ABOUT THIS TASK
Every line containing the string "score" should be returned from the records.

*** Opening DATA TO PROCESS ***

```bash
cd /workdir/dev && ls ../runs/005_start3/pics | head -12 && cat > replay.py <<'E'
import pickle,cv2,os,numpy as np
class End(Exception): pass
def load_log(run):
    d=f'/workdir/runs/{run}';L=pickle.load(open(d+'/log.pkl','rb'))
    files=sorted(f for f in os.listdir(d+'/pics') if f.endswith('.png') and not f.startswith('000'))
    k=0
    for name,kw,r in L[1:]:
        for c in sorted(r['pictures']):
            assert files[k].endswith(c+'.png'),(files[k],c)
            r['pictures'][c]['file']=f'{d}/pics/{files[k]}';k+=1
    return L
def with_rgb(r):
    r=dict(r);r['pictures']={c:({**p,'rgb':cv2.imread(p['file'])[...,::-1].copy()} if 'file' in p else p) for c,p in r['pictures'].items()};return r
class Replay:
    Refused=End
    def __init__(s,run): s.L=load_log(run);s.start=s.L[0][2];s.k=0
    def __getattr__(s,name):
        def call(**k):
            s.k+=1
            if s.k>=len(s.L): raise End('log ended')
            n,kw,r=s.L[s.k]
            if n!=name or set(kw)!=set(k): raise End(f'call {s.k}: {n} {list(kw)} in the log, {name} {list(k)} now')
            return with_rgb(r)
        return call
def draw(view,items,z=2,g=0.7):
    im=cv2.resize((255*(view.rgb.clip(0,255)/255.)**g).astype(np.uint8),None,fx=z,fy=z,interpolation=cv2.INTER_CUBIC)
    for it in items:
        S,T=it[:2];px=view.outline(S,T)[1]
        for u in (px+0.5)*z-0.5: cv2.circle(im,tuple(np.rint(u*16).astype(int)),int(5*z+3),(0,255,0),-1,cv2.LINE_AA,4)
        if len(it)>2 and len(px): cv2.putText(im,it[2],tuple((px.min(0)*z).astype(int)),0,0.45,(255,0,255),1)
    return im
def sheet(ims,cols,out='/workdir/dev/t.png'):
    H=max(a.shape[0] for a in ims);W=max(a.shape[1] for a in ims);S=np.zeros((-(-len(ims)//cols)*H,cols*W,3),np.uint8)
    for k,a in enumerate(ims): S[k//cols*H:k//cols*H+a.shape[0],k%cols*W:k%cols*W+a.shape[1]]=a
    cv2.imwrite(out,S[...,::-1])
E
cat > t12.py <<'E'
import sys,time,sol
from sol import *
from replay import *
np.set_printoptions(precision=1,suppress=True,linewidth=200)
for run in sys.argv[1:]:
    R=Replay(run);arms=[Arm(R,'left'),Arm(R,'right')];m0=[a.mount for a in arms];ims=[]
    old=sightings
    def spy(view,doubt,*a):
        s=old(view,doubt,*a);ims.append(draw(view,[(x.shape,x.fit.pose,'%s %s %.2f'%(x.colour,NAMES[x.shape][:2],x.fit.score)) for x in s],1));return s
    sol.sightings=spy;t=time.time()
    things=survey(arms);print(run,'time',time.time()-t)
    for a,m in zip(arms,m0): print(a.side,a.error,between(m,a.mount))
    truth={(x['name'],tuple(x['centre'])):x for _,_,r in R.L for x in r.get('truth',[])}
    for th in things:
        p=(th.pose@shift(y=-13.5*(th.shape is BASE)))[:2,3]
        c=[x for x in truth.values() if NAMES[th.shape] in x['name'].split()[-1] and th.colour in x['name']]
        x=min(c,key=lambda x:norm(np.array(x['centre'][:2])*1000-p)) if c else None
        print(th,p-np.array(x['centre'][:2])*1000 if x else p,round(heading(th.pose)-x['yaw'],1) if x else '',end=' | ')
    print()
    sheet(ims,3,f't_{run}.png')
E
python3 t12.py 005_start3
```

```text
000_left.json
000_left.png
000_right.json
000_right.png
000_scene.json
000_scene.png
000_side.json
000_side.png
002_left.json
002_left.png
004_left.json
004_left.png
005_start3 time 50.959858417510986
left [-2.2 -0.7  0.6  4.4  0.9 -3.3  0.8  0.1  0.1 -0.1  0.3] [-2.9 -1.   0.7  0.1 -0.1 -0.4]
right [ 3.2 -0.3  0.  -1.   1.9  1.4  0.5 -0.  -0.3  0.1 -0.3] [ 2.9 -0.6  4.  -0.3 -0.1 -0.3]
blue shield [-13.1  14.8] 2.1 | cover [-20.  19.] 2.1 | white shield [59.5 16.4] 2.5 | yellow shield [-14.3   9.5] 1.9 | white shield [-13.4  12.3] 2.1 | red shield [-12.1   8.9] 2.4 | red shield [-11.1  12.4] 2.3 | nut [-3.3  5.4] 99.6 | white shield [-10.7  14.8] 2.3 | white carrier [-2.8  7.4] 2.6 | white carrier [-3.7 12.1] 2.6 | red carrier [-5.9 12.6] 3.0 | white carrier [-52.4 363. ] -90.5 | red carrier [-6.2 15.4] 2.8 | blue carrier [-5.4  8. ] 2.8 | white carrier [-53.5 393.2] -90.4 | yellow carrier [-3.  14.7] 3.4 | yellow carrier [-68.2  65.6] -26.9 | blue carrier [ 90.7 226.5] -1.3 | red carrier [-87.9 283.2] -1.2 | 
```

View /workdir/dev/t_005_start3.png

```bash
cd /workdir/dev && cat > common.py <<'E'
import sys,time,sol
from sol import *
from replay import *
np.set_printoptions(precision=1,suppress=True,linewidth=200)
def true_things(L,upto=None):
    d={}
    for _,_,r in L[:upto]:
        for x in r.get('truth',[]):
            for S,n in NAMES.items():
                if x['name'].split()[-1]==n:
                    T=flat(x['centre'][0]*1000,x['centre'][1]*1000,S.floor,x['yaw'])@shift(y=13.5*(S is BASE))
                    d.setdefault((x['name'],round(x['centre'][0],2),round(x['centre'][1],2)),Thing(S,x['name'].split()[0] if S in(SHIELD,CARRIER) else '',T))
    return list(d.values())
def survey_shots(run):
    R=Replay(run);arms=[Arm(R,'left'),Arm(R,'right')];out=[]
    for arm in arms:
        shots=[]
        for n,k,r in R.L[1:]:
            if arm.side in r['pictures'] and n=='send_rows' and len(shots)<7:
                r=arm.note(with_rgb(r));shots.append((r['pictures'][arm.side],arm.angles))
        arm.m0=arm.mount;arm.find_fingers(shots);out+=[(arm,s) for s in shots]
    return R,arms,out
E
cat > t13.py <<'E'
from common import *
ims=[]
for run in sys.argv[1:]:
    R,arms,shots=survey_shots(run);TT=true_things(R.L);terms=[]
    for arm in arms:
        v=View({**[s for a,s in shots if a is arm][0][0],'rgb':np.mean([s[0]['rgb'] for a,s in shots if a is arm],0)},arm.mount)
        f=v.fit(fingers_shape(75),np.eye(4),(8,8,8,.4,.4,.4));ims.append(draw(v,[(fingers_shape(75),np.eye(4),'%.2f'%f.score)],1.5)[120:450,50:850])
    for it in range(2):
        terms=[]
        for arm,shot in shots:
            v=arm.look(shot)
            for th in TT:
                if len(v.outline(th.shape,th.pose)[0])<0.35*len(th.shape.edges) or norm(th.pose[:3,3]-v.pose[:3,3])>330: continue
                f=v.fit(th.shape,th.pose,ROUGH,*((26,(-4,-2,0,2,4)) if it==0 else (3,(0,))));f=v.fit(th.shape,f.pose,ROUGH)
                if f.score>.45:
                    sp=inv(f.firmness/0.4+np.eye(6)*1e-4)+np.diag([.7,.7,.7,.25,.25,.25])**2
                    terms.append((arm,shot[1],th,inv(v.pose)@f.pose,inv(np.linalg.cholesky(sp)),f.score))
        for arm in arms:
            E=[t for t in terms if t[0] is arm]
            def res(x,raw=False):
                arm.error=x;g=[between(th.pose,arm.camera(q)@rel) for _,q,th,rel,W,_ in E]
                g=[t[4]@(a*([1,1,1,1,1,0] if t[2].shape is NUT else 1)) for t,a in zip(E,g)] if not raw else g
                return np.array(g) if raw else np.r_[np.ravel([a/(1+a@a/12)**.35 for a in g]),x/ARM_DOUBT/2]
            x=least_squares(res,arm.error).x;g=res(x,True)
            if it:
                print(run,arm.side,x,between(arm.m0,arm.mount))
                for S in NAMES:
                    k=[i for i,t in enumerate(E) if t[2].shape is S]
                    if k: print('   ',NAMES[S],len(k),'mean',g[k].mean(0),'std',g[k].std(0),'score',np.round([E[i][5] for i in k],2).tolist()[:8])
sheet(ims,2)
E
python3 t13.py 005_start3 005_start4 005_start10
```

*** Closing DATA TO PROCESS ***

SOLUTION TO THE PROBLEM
        s=old(view,doubt,*a);ims.append(draw(view,[(x.shape,x.fit.pose,'%s %s %.2f'%(x.colour,NAMES[x.shape][:2],x.fit.score)) for x in s],1));return s
        f=v.fit(fingers_shape(75),np.eye(4),(8,8,8,.4,.4,.4));ims.append(draw(v,[(fingers_shape(75),np.eye(4),'%.2f'%f.score)],1.5)[120:450,50:850])
                if f.score>.45:
                    terms.append((arm,shot[1],th,inv(v.pose)@f.pose,inv(np.linalg.cholesky(sp)),f.score))
                    if k: print('   ',NAMES[S],len(k),'mean',g[k].mean(0),'std',g[k].std(0),'score',np.round([E[i][5] for i in k],2).tolist()[:8])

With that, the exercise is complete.